The plot of Fallout Tactics is focused on a Brotherhood of Steel chapter which was reassigned to Midwest because of a political conflict: unlike ‘mainstream’ Brotherhood, they supported the idea of recruiting members of local tribes. The game’s protgaonist, The Warrior, is one such tribal recruit but the open-mindedness of Tactics Brotherhood goes further as it’s possible to have ghoul, super mutant, deathclaw and robot squadmates.
The game’s story is much more linear when compared to mainline Fallout titles. While you can travel around the world map, this open world element is just a small nod towards other games in the series as those places on the map aren’t really towns, cities or villages – they’re levels which you have to complete or bases in which you spend time between missions.

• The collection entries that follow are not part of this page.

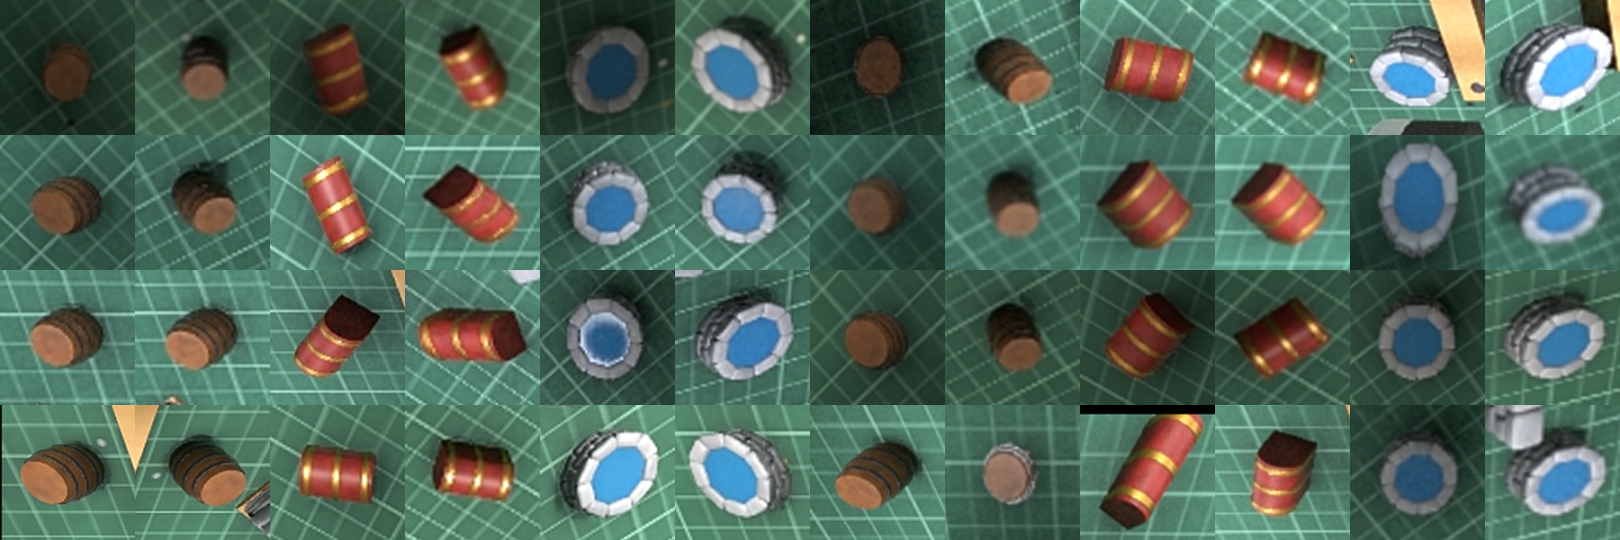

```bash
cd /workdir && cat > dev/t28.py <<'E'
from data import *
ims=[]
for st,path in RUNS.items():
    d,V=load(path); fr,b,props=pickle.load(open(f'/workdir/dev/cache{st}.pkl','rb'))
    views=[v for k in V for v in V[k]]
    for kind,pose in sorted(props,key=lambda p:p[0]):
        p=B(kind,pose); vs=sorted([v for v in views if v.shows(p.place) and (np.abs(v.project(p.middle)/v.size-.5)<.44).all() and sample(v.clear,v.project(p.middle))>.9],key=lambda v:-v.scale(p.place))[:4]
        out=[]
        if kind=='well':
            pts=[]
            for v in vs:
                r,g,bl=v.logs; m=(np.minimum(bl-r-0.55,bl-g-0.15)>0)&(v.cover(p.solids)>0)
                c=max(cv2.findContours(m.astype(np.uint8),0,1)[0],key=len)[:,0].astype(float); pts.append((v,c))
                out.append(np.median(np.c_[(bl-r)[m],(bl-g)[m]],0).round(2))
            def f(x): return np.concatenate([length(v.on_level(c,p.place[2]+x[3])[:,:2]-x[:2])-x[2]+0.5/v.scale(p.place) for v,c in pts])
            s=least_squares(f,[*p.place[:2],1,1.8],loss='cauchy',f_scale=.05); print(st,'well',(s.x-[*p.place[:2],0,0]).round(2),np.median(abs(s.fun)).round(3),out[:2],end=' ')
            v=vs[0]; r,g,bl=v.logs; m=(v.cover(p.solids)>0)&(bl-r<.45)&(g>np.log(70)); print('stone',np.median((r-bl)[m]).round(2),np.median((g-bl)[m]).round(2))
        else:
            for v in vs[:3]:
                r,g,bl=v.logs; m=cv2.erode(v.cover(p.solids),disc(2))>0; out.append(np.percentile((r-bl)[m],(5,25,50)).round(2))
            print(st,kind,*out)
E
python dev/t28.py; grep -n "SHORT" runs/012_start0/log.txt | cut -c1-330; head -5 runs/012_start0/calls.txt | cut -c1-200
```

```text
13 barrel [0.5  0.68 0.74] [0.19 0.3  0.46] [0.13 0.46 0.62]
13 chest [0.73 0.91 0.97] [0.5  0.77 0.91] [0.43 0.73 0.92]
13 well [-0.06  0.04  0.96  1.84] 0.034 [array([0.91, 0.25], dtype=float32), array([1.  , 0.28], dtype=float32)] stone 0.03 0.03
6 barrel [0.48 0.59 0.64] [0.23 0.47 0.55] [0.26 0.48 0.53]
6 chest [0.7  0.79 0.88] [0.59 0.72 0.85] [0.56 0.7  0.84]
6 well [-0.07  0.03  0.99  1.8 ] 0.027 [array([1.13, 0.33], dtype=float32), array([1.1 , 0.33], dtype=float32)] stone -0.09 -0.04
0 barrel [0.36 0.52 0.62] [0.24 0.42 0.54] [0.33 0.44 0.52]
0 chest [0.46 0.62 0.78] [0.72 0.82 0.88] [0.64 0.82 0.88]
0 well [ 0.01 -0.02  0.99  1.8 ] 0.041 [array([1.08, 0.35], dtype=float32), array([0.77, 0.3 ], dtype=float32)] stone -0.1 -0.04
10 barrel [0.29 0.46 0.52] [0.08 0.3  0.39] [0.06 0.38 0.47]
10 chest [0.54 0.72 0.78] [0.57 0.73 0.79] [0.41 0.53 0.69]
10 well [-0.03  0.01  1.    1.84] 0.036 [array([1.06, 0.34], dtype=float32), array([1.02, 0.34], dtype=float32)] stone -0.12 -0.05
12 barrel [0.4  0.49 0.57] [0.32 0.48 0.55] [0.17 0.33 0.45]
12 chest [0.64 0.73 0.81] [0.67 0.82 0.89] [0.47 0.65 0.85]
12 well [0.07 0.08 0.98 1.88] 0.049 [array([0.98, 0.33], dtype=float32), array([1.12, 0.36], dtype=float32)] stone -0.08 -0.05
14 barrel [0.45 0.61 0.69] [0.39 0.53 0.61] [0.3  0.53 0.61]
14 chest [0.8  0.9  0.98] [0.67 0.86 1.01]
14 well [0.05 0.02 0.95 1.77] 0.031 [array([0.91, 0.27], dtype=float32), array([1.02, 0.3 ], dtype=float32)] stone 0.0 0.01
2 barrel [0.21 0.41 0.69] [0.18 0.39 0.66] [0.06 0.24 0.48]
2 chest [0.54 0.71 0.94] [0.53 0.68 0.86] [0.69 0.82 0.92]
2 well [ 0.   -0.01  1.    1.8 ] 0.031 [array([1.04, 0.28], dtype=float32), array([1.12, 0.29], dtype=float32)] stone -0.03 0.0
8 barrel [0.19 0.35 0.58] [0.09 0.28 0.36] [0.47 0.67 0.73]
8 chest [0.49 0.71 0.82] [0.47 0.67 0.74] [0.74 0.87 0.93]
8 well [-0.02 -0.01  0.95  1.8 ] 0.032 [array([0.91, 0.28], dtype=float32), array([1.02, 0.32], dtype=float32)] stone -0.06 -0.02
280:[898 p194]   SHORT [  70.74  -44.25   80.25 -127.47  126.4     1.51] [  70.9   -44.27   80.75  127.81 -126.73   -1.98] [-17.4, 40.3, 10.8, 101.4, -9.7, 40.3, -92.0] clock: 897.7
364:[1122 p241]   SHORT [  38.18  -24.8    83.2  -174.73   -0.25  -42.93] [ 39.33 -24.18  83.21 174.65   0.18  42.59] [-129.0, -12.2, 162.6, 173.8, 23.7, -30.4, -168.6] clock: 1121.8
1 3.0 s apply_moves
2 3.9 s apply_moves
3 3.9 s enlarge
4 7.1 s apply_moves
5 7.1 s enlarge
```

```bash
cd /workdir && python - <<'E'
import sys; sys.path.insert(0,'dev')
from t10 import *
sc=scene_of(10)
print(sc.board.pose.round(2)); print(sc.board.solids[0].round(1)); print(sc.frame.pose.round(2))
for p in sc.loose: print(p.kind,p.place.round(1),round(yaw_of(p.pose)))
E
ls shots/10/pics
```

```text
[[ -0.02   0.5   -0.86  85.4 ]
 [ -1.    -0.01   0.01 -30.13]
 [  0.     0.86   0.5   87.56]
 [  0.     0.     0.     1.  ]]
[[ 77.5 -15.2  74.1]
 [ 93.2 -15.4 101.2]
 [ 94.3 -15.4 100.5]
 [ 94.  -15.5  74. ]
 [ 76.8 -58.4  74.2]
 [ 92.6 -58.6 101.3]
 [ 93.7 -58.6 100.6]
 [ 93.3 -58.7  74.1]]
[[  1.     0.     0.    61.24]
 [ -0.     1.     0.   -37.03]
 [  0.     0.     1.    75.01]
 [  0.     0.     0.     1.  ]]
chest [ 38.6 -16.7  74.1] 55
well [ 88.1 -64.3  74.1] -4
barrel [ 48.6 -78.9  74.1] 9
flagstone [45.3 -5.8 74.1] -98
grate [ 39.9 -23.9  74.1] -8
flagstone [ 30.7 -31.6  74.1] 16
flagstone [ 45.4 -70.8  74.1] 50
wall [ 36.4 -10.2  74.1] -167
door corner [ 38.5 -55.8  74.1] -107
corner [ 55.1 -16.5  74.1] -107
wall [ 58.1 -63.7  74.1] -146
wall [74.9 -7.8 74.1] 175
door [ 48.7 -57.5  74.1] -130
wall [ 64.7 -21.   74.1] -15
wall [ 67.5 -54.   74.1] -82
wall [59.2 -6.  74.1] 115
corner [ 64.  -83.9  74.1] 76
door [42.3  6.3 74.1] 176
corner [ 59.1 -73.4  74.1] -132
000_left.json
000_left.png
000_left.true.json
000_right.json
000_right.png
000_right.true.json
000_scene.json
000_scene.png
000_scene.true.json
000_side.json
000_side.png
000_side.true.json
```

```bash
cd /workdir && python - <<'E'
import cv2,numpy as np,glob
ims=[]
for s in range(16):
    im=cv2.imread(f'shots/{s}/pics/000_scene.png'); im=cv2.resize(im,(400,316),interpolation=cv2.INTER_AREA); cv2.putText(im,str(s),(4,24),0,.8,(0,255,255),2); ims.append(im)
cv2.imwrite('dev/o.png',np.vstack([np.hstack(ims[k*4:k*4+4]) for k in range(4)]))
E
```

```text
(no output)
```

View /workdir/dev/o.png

As a result, the structure of the story is completely different: instead of many more or less independent stories connected by a less developed central plot we now have something much more traditional. Fallout Tactics is not about life after the apocalypse, it’s about Brotherhood of Steel, search for a secret Vault and an evil computer powered by human brains. The game has a few possible endings but they’re determined by a smaller than usual number of variables: decisions made during the last missions and your karma.
While none of those things are bad by themselves, the biggest problem here is how dull the presentation is. While Fallout was able to tell many things about the game’s world through a short ‘war never changes’ monologue, Fallout Tactics begins with a lengthy, detailed narration about the history of Brotherhood of Steel. Before each mission, you get a debriefing about your objectives and their context in larger storyline but most of them (until Calculator shows up, which is quite late in the game) aren’t too interesting and neither is the way they’re told. The game has a lot of voice acting but it’s slow, boring and wooden – especially when compared to previous games. Occasionally, the game makes attempts at humor – usually of the crude kind (e.g. in one of the levels, you can rescue a tribal who complains about getting an STD while being a sex slave of a female bandit but he doesn’t trust BOS medics and prefers to cure it with oil and fire) – but unlike Fallout 2 it usually ends up forced and unfunny because of the quality of both writing and voice acting.
All in all, Tactics is not a bad game but it is far from the quality level of Fallout and Fallout 2. It’s not a mindlessly stupid cash-in (this will come later) but it lacks ambition (and polish, but this can be said about most of the games in the series). It looks quite nice, its soundtrack is a decent approximation of Fallout and Fallout 2 music despite being made by Inon Zur instead of Mark Morgan, and its plot touches upon some of the themes the series is known for. But it’s not an outstanding game by any measure and it can sometimes get pretty tedious. It might be worth playing if you really enjoyed combat in the first two games but don’t expect it to be as good.
There was a sequel to this game planned, with a plot inspired by Day of the Triffids, the Doctor Who episode Seeds of Doom, and the video game Fountain of Dreams (a disappointing pseudo-sequel to the original Wasteland) but it was never developed because of Tactics’ low sales.